Everything We Had To Leave Behind - Chicane

Since Chicane burst onto the scene in 1996 with seminal ‘trance’ track ‘Offshore’, he has supplied a steady cache of classics, crossing over into mainstream. Like it or not, he has not been shackled by musical snobbery, working with diverse music acts. Some were internationally famous like Cher, Bryan Adams, Sir Tom Jones, Sigur Rós and Everything But the Girl, while others are more esoteric, like the Icelandic band Vigri and Maltese vocalist Joseph Aquilina. The records have sold aplenty and the streams are more a river, irrigating the drier parts of the dance genres.

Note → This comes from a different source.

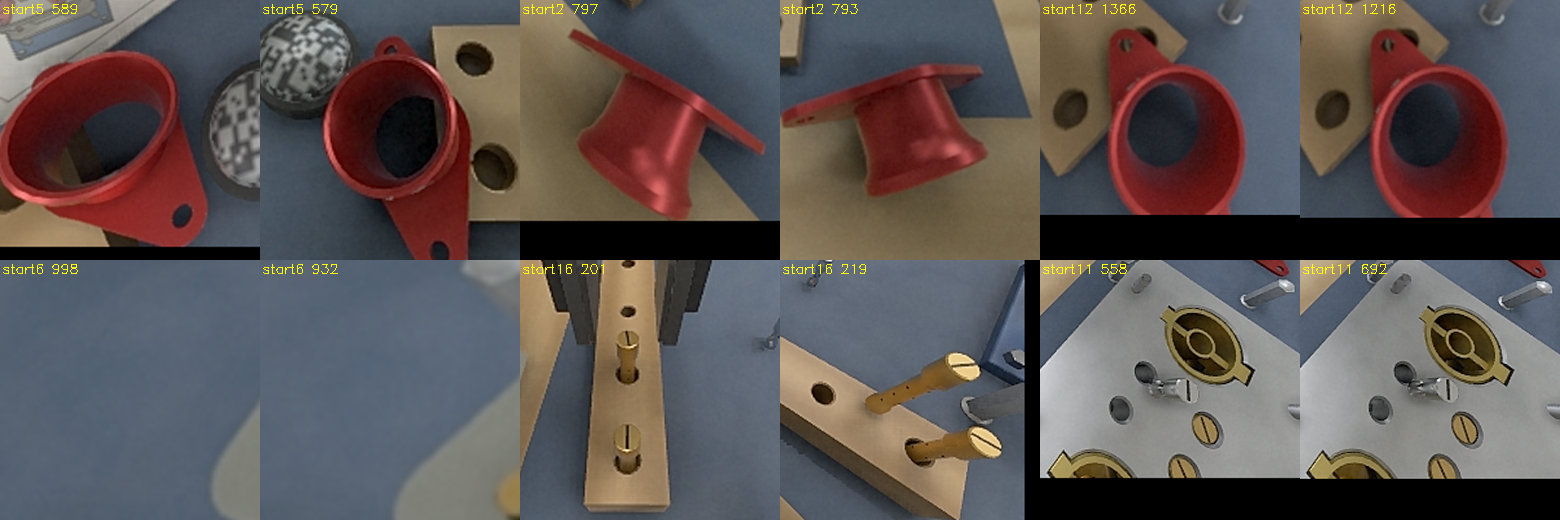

Chicane has always been an anomaly from the very start. Nick Bracegirdle surrounded himself with musicians and Chicane was a band, an interaction rather than a code or sequence. Early fans will know this from the beauty of the orchestrations on albums such as ‘Far From the Madding Crowd’ and ‘Behind the Sun’.

So, some twenty-five years later... the eighth Chicane studio album arrives (the ninth if you include the unreleased 2003 ‘Easy to Assemble’). Written and recorded over the past year at his studio on the island, this is an album of peaceful reflection, hope, reverence and of course isolation, something so many know so much about at the moment. Perhaps with that reflection, it is no surprise that some of the tracks, such as ‘Never Look Back’ and ‘Make You Stay’, achieve the holy grail of sounding like the youthful Chicane, albeit one molded through a vortex of the last twenty years or so, and offer something new and clean with a desire for space in which to breathe.

The opening track sets the aural tone for one part of the album and represents the beauty of Chicane tracks at their best: ‘Everything We Had to Leave Behind’, featuring the stunning vocals of Maltese singer Joseph Aquilina, who also appears on ‘1000 More Suns’. It soars and inspires, and it’s not quite what you’d expect from a renowned dance artist. But fear not; there is plenty of what we’ve come to expect from Chicane too, as those that know the beginning of the journey may well make comparisons to ‘Low Sun’ or ‘Overture’.

‘Never Look Back’ follows, and although the dichotomy of this album lies with ‘Make You Stay’, it knows where it’s going and how to gracefully take you there. And yet, it’s not without the joyous romps we have come to expect from Chicane: two treatments of songs by Christopher Cross (‘Sailing’) and Bon Iver (‘8 (Circle)’) – both of whom Chicane is an admirer of – played on his Chicane Sun:Sets podcast to crank up the tempo. Also in that parade is ‘1000 More Suns’.

The tenure of the Chicane Sun:Sets podcast is ‘from the beach to the dance floor’. That structure lies at the heart of the new album, basking in the sun one minute and feeling the call to the floor the next.

There are fourteen tunes on this album. It has flow, no filler. There’s always so much that can be written, but music has no place on the page. It needs to be in your ears, in your head. Try it, you might like it... Like it and you will be a convert.